The study measured both progression-free survival (how long after treatment starts that a patient lives without the tumor getting worse) and overall survival (how long after treatment starts that a patient lives).

Among all women in the trial, those who received both chemotherapy and Tecentriq had a progression-free survival of 7.2 months compared with 5.5 months for women who received chemotherapy alone. Among women whose tumors expressed the PD-L1 protein, those who received both chemotherapy and Tecentriq had a progression-free survival of 7.5 months compared with 5 months for women who received chemotherapy alone.
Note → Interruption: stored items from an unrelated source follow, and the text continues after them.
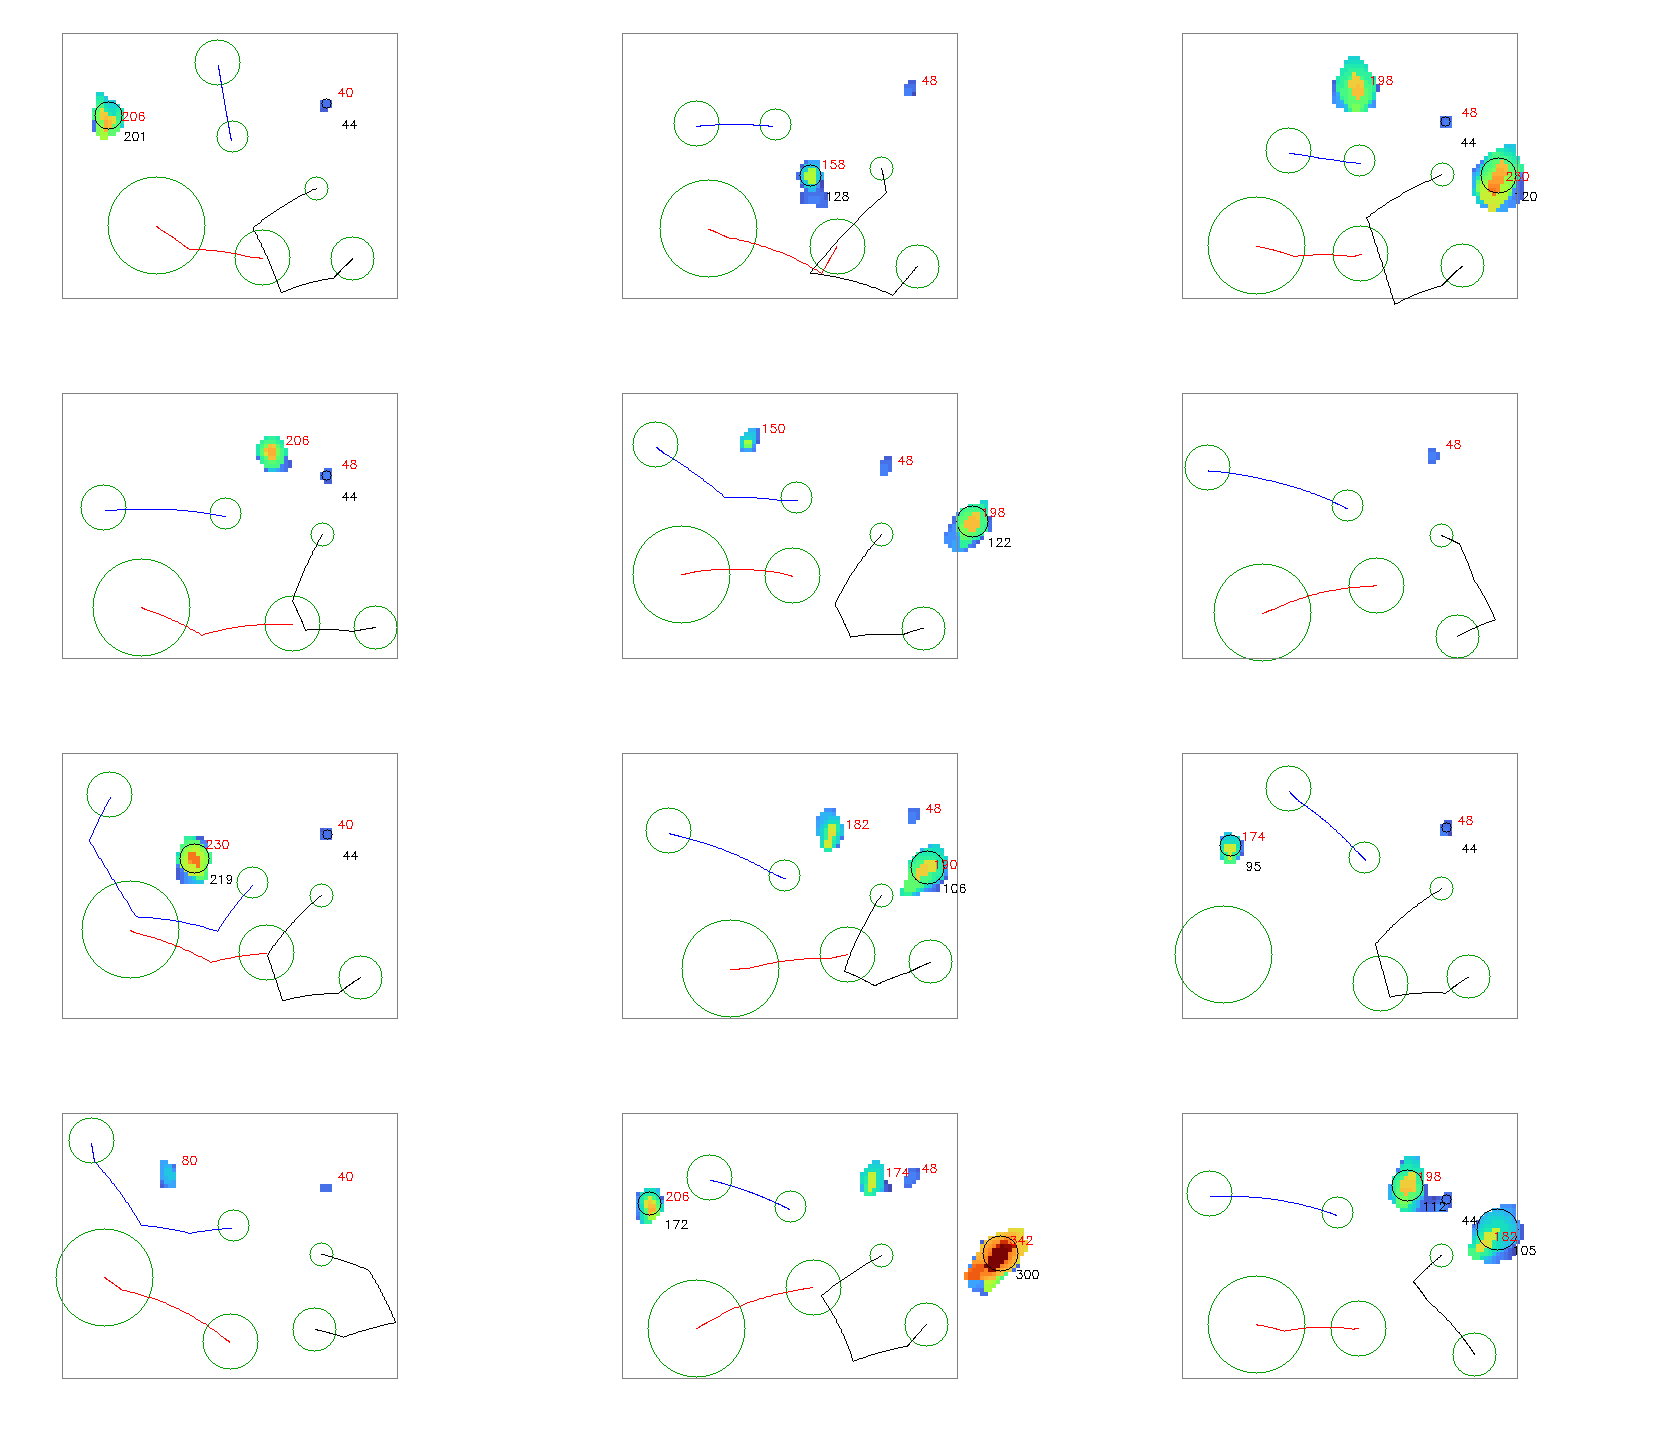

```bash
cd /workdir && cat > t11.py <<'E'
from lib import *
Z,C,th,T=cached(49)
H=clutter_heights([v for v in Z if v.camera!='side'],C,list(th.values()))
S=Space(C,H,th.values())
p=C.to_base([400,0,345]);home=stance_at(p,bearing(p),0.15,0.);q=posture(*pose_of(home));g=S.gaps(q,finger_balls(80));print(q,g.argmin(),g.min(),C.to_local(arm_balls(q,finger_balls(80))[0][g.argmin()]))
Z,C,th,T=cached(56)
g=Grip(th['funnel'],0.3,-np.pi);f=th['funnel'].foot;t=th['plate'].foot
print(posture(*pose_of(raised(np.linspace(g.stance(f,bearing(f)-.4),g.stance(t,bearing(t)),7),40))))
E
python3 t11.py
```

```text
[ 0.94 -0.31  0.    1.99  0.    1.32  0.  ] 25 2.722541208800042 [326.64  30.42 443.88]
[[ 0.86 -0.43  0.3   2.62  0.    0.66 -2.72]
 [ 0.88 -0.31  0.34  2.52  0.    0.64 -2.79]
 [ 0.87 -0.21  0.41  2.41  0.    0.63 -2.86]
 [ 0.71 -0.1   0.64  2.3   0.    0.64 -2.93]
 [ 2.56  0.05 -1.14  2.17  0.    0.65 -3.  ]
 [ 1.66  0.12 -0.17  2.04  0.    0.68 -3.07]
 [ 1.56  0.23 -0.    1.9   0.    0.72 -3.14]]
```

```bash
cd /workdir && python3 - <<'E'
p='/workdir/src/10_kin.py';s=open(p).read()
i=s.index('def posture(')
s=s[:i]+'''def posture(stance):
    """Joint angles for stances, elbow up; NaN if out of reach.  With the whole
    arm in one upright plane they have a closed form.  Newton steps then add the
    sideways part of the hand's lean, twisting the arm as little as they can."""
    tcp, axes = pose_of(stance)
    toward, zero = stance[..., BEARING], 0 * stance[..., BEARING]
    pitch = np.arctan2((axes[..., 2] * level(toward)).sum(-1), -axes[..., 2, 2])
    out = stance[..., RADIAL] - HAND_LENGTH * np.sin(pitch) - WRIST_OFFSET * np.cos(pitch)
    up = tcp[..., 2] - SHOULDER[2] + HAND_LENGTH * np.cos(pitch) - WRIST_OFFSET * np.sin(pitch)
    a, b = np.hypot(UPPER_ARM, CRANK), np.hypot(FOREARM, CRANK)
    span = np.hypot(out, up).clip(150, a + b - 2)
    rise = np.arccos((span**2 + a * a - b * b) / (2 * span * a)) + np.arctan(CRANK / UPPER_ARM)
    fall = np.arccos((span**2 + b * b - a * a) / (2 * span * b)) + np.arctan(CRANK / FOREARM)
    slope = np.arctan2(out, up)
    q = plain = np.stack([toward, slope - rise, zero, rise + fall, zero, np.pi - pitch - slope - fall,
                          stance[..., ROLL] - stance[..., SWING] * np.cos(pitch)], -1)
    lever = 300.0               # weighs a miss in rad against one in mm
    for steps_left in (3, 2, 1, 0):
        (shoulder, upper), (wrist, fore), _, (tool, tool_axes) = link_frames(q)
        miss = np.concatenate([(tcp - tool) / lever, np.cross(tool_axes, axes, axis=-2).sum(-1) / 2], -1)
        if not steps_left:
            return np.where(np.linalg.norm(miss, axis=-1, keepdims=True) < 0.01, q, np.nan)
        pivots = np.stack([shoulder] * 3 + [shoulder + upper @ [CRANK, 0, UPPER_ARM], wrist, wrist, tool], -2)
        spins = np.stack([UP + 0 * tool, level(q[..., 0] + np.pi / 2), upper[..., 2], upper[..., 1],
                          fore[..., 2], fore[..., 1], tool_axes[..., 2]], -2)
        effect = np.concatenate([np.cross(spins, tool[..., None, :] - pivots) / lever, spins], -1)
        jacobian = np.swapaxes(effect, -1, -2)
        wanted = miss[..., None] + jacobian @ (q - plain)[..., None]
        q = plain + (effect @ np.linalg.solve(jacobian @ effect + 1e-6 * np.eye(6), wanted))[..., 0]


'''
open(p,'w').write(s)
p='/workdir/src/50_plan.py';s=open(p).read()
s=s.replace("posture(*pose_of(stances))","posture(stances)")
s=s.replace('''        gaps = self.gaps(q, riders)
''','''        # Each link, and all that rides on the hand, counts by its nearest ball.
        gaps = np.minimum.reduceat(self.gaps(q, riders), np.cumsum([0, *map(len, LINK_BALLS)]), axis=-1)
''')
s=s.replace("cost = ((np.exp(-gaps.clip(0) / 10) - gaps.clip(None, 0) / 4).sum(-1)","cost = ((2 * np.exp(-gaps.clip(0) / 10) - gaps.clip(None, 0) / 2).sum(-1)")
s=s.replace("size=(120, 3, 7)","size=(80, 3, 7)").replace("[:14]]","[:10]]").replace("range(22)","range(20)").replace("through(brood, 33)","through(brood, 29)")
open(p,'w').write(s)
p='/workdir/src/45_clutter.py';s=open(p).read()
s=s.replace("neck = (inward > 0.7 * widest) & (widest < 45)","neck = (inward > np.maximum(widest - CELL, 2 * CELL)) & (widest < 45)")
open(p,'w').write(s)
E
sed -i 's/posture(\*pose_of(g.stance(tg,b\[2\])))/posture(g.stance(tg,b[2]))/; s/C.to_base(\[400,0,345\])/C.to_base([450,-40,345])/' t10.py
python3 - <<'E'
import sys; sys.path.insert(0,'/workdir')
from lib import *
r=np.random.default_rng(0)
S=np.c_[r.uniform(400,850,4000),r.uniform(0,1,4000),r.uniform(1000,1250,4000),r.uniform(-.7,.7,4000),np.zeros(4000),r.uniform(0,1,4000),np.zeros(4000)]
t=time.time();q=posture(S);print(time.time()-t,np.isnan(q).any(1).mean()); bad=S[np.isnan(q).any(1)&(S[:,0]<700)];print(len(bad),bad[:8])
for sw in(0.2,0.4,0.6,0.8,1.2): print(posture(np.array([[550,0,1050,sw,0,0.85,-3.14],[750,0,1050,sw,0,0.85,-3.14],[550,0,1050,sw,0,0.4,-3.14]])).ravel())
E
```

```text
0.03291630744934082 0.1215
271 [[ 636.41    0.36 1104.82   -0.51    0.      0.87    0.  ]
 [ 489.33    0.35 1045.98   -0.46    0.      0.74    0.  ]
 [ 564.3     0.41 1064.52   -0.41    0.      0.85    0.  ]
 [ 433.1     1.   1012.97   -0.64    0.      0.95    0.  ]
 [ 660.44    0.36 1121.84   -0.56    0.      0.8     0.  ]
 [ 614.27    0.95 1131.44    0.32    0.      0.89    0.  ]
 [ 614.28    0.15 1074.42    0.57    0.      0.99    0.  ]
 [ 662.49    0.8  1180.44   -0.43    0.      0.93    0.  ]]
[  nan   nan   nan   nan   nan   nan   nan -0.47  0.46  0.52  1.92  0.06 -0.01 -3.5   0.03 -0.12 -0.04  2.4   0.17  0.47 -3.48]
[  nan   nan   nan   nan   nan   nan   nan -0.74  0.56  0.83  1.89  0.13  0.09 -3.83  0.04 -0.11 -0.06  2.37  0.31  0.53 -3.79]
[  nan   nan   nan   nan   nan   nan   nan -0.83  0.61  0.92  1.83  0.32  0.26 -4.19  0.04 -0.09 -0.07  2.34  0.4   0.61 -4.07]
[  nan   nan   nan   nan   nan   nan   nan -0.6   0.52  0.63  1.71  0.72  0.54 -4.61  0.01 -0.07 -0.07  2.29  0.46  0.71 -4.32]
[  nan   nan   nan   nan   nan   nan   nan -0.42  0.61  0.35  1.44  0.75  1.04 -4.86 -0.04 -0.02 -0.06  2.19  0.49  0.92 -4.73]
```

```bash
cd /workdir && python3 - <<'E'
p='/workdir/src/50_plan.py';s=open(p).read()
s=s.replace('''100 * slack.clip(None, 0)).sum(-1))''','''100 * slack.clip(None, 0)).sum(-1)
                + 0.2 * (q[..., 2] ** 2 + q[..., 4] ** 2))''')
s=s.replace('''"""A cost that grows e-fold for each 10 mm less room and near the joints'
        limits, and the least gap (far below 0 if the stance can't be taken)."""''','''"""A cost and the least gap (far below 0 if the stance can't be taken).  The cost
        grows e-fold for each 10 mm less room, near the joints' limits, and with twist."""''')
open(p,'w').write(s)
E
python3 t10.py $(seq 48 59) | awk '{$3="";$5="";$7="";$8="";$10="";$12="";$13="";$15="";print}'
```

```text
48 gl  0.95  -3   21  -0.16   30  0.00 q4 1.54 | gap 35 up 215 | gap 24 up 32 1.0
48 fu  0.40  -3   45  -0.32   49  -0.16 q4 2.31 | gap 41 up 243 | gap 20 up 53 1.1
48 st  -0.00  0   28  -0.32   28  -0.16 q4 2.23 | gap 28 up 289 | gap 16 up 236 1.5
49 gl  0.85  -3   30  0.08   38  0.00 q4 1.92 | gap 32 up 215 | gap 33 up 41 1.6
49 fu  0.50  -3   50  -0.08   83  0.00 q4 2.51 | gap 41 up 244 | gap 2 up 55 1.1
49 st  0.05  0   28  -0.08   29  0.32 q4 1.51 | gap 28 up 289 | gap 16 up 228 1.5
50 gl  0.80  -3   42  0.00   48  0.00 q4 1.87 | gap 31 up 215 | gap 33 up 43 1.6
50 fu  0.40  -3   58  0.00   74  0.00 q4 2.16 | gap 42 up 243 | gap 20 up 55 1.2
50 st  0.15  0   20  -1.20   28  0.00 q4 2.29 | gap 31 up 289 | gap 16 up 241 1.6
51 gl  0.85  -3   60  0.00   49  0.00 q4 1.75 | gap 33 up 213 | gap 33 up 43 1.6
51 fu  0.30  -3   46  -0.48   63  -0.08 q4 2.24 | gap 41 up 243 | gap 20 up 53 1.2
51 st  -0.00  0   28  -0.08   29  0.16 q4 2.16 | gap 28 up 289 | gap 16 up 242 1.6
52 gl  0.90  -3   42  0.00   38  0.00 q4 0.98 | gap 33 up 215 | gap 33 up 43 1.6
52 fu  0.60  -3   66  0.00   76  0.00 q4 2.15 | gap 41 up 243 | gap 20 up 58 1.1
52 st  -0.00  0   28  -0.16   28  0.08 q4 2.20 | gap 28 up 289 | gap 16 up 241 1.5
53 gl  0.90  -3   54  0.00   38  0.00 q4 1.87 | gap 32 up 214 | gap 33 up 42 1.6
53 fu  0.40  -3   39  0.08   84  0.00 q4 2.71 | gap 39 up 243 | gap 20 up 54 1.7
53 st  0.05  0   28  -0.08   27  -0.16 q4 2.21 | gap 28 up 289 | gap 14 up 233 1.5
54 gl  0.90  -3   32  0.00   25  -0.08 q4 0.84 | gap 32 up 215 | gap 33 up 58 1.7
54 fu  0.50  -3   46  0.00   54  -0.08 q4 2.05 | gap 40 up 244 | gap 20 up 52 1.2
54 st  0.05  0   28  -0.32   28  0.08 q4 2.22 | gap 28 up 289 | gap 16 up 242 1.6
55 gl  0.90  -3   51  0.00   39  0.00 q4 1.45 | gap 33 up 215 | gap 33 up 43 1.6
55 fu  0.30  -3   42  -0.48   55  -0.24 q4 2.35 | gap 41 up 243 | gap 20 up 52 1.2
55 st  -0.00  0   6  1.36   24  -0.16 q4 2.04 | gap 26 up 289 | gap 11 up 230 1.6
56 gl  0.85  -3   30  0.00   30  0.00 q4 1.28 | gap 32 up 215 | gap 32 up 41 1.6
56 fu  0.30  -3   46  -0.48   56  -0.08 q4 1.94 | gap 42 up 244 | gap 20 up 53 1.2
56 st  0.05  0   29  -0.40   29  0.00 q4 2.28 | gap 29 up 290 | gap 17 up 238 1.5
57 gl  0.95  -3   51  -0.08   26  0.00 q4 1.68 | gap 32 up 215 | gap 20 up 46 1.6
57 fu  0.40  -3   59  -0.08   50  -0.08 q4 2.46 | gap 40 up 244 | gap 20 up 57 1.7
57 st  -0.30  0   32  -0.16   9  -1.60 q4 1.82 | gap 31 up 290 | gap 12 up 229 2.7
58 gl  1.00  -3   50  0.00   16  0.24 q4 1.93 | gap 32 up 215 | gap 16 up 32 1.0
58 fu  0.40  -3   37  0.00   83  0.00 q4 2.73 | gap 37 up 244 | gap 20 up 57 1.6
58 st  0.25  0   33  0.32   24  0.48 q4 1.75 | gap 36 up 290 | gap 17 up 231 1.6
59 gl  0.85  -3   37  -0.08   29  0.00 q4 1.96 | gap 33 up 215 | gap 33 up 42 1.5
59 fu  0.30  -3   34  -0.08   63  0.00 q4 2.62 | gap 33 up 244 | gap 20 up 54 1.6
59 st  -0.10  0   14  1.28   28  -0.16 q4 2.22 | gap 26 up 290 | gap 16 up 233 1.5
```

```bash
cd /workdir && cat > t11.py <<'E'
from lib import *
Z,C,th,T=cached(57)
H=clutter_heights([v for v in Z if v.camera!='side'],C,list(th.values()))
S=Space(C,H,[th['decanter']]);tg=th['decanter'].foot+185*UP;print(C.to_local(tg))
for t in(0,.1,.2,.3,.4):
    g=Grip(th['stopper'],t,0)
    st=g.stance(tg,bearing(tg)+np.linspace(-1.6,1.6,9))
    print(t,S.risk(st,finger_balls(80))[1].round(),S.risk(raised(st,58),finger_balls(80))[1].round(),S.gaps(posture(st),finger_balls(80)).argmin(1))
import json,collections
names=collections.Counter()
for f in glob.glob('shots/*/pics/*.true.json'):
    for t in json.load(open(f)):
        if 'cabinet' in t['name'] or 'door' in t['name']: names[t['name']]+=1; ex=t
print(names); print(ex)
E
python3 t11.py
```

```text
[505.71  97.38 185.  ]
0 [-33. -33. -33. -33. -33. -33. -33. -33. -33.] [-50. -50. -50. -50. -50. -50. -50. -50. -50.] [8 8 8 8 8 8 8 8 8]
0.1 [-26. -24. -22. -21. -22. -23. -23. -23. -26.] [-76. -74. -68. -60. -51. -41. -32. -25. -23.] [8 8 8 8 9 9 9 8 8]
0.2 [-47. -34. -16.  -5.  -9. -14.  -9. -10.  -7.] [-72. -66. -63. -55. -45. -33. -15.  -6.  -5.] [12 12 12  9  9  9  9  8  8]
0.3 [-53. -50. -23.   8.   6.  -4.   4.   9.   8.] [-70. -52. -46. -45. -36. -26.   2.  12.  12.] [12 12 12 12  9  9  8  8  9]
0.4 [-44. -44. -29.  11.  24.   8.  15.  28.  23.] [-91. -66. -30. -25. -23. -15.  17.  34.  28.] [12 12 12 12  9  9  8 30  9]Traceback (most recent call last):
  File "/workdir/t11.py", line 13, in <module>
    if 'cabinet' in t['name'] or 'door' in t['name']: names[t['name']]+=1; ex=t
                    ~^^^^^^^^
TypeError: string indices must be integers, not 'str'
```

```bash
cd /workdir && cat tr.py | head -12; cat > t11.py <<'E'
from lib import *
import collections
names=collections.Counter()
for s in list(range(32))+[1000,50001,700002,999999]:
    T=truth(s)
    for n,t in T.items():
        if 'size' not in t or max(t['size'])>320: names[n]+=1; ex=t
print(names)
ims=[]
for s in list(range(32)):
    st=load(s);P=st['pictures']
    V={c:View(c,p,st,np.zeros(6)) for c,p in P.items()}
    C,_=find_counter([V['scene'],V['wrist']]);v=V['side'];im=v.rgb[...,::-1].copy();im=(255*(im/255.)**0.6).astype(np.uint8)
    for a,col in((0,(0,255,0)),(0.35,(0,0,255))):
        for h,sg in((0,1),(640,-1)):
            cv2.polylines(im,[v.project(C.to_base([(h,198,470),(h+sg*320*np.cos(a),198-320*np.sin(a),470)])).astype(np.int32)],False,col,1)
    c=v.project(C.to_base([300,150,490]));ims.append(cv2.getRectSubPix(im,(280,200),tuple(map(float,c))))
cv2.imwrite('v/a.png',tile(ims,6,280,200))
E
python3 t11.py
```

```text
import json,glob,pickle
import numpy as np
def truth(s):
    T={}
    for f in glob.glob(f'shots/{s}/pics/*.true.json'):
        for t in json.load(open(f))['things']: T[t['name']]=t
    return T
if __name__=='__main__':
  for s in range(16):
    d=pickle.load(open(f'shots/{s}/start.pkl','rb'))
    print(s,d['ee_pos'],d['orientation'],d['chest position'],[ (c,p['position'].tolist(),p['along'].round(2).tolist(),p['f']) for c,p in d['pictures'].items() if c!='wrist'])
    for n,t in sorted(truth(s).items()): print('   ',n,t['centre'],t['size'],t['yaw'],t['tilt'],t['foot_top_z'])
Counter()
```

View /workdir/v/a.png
Overall survival was 21.3 months in the combination treatment group compared with 17.6 months for women treated with chemotherapy alone. Among women who expressed PD-L1 on their tumors, overall survival was 25 months compared with 15.5 months for those who received chemotherapy alone.

“We need drugs with a better response in breast cancer,” said Brawley. “Even a 10-month response in patients with PD-L1 positive triple-negative breast cancer is dissatisfying but important.” He adds the results of this study justify further study to determine which patients may benefit the most and why. “How to get a better response is an important question.”

The trial was funded by F. Hoffmann-La Roche/Genentech, which markets Tecentriq.